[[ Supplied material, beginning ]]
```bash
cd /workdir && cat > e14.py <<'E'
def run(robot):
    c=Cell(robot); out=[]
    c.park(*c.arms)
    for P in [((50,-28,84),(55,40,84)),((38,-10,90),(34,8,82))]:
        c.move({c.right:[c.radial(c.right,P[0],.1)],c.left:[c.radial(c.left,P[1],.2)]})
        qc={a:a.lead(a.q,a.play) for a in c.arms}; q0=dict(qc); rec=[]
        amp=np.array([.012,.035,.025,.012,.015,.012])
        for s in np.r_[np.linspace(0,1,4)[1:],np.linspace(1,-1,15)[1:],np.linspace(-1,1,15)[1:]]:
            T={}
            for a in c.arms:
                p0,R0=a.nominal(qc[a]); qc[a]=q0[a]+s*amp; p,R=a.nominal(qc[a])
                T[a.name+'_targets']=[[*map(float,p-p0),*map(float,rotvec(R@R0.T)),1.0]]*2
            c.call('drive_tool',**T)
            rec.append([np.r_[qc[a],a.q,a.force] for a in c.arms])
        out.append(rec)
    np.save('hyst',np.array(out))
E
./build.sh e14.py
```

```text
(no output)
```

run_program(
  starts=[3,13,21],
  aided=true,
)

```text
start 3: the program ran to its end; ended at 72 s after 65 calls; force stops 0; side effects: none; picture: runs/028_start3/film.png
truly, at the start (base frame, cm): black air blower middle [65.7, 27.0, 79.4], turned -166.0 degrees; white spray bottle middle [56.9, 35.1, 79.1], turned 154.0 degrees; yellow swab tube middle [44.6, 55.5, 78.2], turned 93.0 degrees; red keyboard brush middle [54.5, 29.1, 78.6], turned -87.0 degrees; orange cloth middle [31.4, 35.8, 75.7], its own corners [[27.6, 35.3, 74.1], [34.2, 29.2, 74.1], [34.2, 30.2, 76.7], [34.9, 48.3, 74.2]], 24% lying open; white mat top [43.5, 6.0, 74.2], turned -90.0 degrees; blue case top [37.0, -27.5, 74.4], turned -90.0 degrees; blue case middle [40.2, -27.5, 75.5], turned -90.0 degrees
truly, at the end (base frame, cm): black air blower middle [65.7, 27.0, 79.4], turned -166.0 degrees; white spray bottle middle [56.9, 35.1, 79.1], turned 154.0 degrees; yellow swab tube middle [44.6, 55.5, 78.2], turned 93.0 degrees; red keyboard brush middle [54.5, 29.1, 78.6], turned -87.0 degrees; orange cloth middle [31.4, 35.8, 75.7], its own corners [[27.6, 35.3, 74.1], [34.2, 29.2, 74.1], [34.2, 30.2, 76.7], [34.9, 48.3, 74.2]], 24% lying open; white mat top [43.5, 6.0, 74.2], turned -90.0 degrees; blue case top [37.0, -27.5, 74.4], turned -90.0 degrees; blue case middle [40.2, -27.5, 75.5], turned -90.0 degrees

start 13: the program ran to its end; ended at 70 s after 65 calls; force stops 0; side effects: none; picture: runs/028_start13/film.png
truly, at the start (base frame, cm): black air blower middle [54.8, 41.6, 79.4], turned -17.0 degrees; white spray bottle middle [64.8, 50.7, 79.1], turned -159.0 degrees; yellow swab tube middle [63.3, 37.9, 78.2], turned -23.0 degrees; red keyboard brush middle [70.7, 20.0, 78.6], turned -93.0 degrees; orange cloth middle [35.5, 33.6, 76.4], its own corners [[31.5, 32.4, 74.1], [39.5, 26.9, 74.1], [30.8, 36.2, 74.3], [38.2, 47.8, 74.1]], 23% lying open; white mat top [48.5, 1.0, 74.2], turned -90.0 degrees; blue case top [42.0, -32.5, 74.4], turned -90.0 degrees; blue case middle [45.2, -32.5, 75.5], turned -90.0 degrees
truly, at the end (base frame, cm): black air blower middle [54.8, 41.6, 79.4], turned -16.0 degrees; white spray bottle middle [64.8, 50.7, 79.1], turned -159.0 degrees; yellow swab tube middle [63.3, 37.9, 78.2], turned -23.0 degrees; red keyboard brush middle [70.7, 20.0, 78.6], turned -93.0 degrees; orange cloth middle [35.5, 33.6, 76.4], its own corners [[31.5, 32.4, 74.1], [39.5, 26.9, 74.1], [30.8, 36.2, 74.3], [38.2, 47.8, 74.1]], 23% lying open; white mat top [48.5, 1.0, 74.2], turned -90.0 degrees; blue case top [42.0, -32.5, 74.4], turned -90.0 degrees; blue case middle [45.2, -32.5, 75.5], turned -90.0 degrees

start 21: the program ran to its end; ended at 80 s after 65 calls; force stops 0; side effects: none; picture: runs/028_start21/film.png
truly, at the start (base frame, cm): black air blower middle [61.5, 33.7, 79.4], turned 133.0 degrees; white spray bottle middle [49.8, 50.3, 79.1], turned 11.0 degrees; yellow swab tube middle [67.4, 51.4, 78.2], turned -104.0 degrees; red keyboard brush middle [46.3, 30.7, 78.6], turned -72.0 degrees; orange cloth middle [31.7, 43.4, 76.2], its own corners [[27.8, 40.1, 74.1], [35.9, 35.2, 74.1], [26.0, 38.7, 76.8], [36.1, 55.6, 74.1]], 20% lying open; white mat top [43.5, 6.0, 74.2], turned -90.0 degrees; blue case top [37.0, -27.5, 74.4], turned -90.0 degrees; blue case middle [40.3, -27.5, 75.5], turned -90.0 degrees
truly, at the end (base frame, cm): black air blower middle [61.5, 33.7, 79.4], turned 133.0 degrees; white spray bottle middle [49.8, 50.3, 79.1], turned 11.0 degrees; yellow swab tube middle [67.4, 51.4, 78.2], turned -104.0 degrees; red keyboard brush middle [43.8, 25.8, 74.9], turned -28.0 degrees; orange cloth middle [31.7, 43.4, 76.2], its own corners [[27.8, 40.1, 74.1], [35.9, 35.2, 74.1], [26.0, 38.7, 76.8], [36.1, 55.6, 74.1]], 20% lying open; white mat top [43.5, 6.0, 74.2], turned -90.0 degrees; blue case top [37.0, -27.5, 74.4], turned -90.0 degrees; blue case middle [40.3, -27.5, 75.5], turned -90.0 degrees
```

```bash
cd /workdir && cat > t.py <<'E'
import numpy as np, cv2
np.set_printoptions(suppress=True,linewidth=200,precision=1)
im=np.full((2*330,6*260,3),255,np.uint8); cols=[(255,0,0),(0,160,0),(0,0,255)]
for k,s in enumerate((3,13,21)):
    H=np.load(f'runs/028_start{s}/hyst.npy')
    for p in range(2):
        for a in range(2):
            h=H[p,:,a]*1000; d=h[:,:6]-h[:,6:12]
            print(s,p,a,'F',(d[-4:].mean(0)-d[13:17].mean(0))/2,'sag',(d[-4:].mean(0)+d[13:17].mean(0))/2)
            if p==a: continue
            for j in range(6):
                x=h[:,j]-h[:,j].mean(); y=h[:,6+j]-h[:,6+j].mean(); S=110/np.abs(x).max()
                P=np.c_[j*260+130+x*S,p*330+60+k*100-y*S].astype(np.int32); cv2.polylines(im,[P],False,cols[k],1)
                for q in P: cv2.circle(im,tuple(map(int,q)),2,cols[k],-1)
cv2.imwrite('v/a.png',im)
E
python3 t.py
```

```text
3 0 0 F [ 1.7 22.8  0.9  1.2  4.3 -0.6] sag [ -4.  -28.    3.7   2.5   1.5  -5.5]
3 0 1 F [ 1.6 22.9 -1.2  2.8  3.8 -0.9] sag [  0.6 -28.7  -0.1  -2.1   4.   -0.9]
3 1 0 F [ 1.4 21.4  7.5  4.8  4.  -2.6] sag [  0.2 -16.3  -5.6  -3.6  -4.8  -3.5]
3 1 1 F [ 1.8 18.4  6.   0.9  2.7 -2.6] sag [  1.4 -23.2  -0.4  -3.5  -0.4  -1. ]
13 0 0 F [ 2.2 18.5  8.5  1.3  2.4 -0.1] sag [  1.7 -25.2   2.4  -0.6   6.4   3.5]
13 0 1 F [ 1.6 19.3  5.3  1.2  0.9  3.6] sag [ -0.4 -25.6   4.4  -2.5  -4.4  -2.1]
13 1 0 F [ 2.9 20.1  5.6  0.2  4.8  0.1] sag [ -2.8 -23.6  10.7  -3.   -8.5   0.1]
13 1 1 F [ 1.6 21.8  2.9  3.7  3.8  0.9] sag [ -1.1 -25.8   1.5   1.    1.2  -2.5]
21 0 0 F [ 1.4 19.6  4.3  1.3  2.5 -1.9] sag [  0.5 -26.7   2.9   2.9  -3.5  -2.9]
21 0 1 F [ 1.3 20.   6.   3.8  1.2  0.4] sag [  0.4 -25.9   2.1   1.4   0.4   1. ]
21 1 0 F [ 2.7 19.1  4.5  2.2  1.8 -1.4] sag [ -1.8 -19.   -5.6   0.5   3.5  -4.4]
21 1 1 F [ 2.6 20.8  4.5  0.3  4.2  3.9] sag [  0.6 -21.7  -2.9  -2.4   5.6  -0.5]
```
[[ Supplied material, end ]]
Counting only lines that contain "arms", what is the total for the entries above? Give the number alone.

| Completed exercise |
4